Mar 11, 2013

Review: Pretty Girl-13 by Liz Coley

Title: Pretty Girl-13
Author: Liz Coley
Publisher: Katherine Tegen Books
Publication Date: 3.19.2013
Pages: 352
Genre: Contemporary
Series: No
Source: eARC from publisher

Rating: A

Summary (from Amazon):
Pretty girl
13 when she
went missing
to her family
to her friends
to the world
but still missing
her self
In Liz Coley's alarming and fascinating psychological mystery, sixteen-year-old Angie Chapman must piece together the story of her kidnapping and abuse. Pretty Girl-13 is a disturbing—and ultimately empowering—page-turner about accepting our whole selves, and the healing power of courage, hope, and love.

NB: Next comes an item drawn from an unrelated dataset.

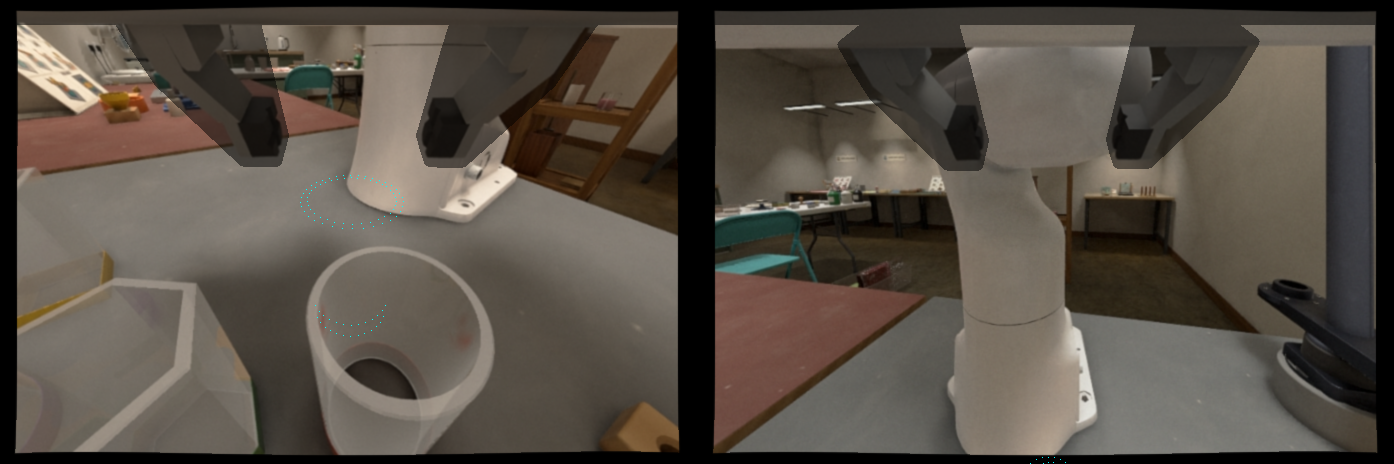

That was literally the only thought I could form after finished Pretty Girl-13 by Liz Coley. My mind was totally fried after reading this book because it was so good, but absolutely put me through the emotional wringer. I was spent and exhausted by the conclusion.

Broken in three distinct, but vital parts, Pretty Girl-13 is the story of Angie, a girl who was kidnapped in the early morning hours during a Girl Scout camping trip. When she mysteriously arrives home three years later with no memory of what happened, she has to piece the missing years of her life back together.

Watching Angie struggle to come to terms with losing three years was hard. In her mind she was still 13, but when she looked in the mirror all she could see was a strange 16 year old. When it came time for her to go back to school, all her friends and peers were juniors while she was several years behind. Her parents were elated she was home, but unsure as to how to handle her and her amnesia. I felt their struggle as they fought to figure out how to accept and move on from what happened.

I wasn’t expecting the twist that came with Angie’s story—that while in captivity she formed several alter-egos to accept and handle the brutality and pain she endured (hence her amnesia). As a psych grad, I loved the way Coley explained multiple personalities and how they came to be and that each personality was its own person. Coley explained everything in a wonderful way so it was easy to understand. I also think it will help a lot of the stigma that comes when people hear about multiple personalities. “Schizo” is a derogatory insult hurled around all too frequently.

This book is not for the squeamish and deals with a lot of heavy subject matter—kidnapping, rape, sexual abuse, psychological trauma … The list goes on. But Coley handles each situation with a grace and tactfulness that is to be commended. The fact that she got me immersed into the novel that I cried multiple times and finished the book needing a long nap speaks volumes. I wasn’t just mentally involved in this book—I was emotionally and physically attached to it and Angie. For a book lover, there is no greater joy than when a book can evoke a physical reaction from you. This is one you simply can’t pass up.


  1. I am definitely looking forward to reading this. It's also nice to hear that you think it's credible as a psych grad.

  2. This sounds INTENSE Hannah!!! I really had no interest in picking this book up (it's because of that title font, I've seen it way too many times and my little snobby designer mind can't deal with it - I KNOW! I suck), but now I feel like I have to. I'm definitely going to have to shore up my courage though, clearly Angie goes through the unfathomable. Just tell me one thing - does it end happily? Or at least with hope?

    1. Ahh, yes. The "bleeding cowboy" font. God, that font was HUGE when it came out. It was everywhere. I will admit I used it pretty frequently myself for graphic designs. Honestly, I would have used a more scripted font to convey the emotion of the novel, but that's just me.

      LOL. Wow. Look at us picking apart a font. Lordy.

      It does end on a hopeful note. Too much happens for it to be swept away with a happily every after, but Angie makes great strides in her treatment and you know she's hit a positive turning point. I can't say much more because the big shocker comes towards the end and the hopefulness is a part of that, if that makes sense?

  3. It does sounds intense, and sadly, these things happen all the time :( I will probably read this one. Thanks for the heads up and for the great review Hannah!